This study presents the development of the integrated laser tracking/control/energy transmission system. First, the LPFM laser control approach for laser-driven micro-vehicles is proposed and the integrated laser tracking/control system is developed. The laser control system is a key technology to achieve remote control of laser-driven micro-vehicles. With the LPFM laser control, both long-distance remote control and high-speed positioning are achieved since laser performs long-distance transmission and the output is rapidly variable.

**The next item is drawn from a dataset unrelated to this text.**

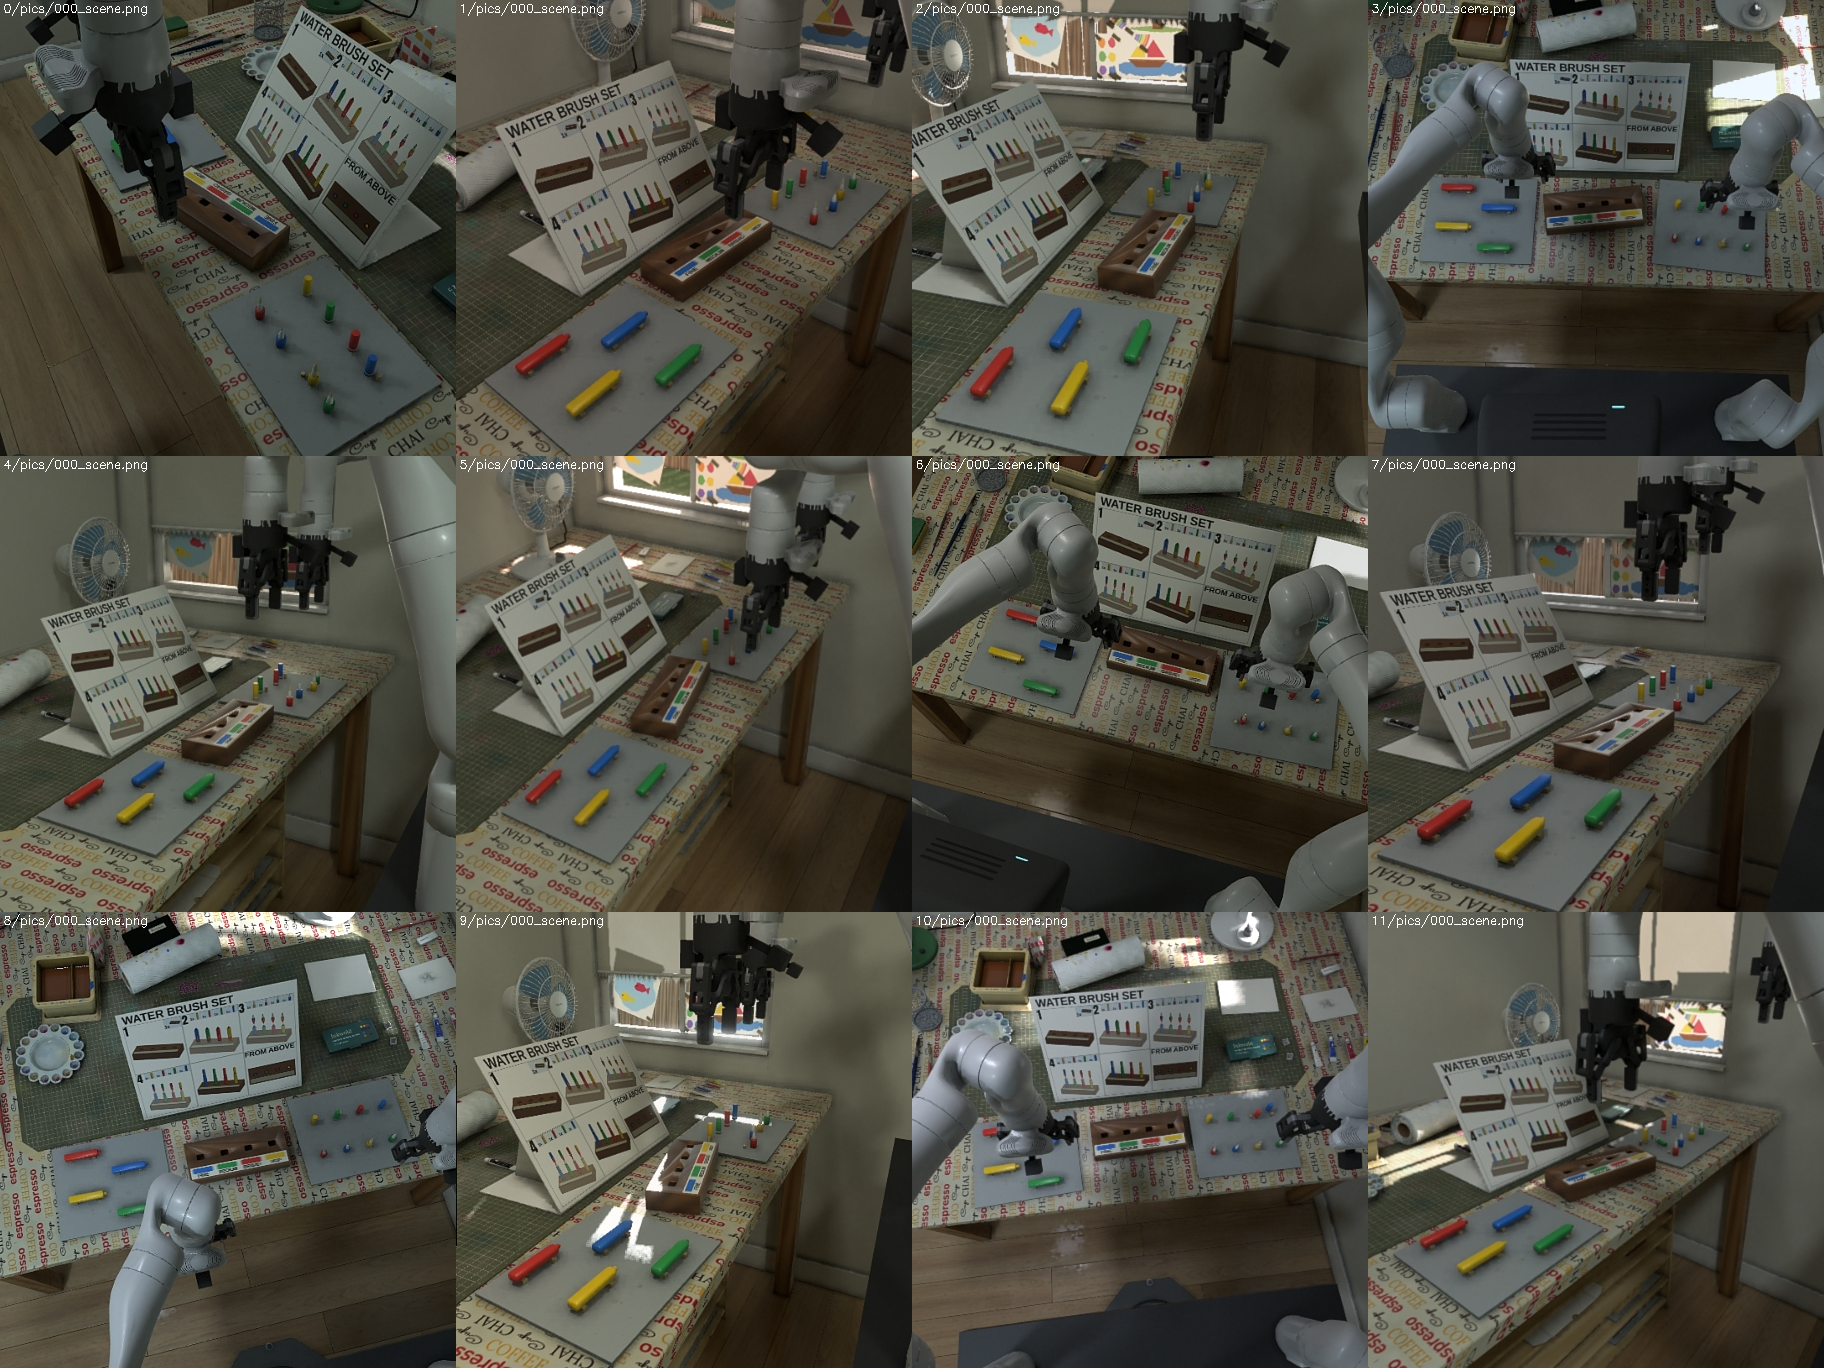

In addition, communication using laser beam can make a resolution to prevent interference and tapping unlike radio communication. In order to integrate each system on the laser tracking and control, both laser tracking/control systems and dielectric mirrors are synthesized in the total system. Next, the constitution and function of LPFM laser control of laser-driven micro-vehicle is shown and a fundamental experiment of LPFM laser control is conducted. Furthermore, experiments with a miniature vehicle are carried out to confirm the performance of the developed system. Finally, the integrated laser tracking/control/energy transmission system is developed by synthesizing the integrated laser tracking/control system and a laser energy transmission system. The purpose of the energy transmission system is to transmit energy to the micro-vehicle with high-power laser and to drive it. Solar cell is used as the photoelectric conversion element. The optical system is constructed by some dielectric mirrors to integrate two systems without interference. The fundamental system is developed and its performance is evaluated throughout the experiment.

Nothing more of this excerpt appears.